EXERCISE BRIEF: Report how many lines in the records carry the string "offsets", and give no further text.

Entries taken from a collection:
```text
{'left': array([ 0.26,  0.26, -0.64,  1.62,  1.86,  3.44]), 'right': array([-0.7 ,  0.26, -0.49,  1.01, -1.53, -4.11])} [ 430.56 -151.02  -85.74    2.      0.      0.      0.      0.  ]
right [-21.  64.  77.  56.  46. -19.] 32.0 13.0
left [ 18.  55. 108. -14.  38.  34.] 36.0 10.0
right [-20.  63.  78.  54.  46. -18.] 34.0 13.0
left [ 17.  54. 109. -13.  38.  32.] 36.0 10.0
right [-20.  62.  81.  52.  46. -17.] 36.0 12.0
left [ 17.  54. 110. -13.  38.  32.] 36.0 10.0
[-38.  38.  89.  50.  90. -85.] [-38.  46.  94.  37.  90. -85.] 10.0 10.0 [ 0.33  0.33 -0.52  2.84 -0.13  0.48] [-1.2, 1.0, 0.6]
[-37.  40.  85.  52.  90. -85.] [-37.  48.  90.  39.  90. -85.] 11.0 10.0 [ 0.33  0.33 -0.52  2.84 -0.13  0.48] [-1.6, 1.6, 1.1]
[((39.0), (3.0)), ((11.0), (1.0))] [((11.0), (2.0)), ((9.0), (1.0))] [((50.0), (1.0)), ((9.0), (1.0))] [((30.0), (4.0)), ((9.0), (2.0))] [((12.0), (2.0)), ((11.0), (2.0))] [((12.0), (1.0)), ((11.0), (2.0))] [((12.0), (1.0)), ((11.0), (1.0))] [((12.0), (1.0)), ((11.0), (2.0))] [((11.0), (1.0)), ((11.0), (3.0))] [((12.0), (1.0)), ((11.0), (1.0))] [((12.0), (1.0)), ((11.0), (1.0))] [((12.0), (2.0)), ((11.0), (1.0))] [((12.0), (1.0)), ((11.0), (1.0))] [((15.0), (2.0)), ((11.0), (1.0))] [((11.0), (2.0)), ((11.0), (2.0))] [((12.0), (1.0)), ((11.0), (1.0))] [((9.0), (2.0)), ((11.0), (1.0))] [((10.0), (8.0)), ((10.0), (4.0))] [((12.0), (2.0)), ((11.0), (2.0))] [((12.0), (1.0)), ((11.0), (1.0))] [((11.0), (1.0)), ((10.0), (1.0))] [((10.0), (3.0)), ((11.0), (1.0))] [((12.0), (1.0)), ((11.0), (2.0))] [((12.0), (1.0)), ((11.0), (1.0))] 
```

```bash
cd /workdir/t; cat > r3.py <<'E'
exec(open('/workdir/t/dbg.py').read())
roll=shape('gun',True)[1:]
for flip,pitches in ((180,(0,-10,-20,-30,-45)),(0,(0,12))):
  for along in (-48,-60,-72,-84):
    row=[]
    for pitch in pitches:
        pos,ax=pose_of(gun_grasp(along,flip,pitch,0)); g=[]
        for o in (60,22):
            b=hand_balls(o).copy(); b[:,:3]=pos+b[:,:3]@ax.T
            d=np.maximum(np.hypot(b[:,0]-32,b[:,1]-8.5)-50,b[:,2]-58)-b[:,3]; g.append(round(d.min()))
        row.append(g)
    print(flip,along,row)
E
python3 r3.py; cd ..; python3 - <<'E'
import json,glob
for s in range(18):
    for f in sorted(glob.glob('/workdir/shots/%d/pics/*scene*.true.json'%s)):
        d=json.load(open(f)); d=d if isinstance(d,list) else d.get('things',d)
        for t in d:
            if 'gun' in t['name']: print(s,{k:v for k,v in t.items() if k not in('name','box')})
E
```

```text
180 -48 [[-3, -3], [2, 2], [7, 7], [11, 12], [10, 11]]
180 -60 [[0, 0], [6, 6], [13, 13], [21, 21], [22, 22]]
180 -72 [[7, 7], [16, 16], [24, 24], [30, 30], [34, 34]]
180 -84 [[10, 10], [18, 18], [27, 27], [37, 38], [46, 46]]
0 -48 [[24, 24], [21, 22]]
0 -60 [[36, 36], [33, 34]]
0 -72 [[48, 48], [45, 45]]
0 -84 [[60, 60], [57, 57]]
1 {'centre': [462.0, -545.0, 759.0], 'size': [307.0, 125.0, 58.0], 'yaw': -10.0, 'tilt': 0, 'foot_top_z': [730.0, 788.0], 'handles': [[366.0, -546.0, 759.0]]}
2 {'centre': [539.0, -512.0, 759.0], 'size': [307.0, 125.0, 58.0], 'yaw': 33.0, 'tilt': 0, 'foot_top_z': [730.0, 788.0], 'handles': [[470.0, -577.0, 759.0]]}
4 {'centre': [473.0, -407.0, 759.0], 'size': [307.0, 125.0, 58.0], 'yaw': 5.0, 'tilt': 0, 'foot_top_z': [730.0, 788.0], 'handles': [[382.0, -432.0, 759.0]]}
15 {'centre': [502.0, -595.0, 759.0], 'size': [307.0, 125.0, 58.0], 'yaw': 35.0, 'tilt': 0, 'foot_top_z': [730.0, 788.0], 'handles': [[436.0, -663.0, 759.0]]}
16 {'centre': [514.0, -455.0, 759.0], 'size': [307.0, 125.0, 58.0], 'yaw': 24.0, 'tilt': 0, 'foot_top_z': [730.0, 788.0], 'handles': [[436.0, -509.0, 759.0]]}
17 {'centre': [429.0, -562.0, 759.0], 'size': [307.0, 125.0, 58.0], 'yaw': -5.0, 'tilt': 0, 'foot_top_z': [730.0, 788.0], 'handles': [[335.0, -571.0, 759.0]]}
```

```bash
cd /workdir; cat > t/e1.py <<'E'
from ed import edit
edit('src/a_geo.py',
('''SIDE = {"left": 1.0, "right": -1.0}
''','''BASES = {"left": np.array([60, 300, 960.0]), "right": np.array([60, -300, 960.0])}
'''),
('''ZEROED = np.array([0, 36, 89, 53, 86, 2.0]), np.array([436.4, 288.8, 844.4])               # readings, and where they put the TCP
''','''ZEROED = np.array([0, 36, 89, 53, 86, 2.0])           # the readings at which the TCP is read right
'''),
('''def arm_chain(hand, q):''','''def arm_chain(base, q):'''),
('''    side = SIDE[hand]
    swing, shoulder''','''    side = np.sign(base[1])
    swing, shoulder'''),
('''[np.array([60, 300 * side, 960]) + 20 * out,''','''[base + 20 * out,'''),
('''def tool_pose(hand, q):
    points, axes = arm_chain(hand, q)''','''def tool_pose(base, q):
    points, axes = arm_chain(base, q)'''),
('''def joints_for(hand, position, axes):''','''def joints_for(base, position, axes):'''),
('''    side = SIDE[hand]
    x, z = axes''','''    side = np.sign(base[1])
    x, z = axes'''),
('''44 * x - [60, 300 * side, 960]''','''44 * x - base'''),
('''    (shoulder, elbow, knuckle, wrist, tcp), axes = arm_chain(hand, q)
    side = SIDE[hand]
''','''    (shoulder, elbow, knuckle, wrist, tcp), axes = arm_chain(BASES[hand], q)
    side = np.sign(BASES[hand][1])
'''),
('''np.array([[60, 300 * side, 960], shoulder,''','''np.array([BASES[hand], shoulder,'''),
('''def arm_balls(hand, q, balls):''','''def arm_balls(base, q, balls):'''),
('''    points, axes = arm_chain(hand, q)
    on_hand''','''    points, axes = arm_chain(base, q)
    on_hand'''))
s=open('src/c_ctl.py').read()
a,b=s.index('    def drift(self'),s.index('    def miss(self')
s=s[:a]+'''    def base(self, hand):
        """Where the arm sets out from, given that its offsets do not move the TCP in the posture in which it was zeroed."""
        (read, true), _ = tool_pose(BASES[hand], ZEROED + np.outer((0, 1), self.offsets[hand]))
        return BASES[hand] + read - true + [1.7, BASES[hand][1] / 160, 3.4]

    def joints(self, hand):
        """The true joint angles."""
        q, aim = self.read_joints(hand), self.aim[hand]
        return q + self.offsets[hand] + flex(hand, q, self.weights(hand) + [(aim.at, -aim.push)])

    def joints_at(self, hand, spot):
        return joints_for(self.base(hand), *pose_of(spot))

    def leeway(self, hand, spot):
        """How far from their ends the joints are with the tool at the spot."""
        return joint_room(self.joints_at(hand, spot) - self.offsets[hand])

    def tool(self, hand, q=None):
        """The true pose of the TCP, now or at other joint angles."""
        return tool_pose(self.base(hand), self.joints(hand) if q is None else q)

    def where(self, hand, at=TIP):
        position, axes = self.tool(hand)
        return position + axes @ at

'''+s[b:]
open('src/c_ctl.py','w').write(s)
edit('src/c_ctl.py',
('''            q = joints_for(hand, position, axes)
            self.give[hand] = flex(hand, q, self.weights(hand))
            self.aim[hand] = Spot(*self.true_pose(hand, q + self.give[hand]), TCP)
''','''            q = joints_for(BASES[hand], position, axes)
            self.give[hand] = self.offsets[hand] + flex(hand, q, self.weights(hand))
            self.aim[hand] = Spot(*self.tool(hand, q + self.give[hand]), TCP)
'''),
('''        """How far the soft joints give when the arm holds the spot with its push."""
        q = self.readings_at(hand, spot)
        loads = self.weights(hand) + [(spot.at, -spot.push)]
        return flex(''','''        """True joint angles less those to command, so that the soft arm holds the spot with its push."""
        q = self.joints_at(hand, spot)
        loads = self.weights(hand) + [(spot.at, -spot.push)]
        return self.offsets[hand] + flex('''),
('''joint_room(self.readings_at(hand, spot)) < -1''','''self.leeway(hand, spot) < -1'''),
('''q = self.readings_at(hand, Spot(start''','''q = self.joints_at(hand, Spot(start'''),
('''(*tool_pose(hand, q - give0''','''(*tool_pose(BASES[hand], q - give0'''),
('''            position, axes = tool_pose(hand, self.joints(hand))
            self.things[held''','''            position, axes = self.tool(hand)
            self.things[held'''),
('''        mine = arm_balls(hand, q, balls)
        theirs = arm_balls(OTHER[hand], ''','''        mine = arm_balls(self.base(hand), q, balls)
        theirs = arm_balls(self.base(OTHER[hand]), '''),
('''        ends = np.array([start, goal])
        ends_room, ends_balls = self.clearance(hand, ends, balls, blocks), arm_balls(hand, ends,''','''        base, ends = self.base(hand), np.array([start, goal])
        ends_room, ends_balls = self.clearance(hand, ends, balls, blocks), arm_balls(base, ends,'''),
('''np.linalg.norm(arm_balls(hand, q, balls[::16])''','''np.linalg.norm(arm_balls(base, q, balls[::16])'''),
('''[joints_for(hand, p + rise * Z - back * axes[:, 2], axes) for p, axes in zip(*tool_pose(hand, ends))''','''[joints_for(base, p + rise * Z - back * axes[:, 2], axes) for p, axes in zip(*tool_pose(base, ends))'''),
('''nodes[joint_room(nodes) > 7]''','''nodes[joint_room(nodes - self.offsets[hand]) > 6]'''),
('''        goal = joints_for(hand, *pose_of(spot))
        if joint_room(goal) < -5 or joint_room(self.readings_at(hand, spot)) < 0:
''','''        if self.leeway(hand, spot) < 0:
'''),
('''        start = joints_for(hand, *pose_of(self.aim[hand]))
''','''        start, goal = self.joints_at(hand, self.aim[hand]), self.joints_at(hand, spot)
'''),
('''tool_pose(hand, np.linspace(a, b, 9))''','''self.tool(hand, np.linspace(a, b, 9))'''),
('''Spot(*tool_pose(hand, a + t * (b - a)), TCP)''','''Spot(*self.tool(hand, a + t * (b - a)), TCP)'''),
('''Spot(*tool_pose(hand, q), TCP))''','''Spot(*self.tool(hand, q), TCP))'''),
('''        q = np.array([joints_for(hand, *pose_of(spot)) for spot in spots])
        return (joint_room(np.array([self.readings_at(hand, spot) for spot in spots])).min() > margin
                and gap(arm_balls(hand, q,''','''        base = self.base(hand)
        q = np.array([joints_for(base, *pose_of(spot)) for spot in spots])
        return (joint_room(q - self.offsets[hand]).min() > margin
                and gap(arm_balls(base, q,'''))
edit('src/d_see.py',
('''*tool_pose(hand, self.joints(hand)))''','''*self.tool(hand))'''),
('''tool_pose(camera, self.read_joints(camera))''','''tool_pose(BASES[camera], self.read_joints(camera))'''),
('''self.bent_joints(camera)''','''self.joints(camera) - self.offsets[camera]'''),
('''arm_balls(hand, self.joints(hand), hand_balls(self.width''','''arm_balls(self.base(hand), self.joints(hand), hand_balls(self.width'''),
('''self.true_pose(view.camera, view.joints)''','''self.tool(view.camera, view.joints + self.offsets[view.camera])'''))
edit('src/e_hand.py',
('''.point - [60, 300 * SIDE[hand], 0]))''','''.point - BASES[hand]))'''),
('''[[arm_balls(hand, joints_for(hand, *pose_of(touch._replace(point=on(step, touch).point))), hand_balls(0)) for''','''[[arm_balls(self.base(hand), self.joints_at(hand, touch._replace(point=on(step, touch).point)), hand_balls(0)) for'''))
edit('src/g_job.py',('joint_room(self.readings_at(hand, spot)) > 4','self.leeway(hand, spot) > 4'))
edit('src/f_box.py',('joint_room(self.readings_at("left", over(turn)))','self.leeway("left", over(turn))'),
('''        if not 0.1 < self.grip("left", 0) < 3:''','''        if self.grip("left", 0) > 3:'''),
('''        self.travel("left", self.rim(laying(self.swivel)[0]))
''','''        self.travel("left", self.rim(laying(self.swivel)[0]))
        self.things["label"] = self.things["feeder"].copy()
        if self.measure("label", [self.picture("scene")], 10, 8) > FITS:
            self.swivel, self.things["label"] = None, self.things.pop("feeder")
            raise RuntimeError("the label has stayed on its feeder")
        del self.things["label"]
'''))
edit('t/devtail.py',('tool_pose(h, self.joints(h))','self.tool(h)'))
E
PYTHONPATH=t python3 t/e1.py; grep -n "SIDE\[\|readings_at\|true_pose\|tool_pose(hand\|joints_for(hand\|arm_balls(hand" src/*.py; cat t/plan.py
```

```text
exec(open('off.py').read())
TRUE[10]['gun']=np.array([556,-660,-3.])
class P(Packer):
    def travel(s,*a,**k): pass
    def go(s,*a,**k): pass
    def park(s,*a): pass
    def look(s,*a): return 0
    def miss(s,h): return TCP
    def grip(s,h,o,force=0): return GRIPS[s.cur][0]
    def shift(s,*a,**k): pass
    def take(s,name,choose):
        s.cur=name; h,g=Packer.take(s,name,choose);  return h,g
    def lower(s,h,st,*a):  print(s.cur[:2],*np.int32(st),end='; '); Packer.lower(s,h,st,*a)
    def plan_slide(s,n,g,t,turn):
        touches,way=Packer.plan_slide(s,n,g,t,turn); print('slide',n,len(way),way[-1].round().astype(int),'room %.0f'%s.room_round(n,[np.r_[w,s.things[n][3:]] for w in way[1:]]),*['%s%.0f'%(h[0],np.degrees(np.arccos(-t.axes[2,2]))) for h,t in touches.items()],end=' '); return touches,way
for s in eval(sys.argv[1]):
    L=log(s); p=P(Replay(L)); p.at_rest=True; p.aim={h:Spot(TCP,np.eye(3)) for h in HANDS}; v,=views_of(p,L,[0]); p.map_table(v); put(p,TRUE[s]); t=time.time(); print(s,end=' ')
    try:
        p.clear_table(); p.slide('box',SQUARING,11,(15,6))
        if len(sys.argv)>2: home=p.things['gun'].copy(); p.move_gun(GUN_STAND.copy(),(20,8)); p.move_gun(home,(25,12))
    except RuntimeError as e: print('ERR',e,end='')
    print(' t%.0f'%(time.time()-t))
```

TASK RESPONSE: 10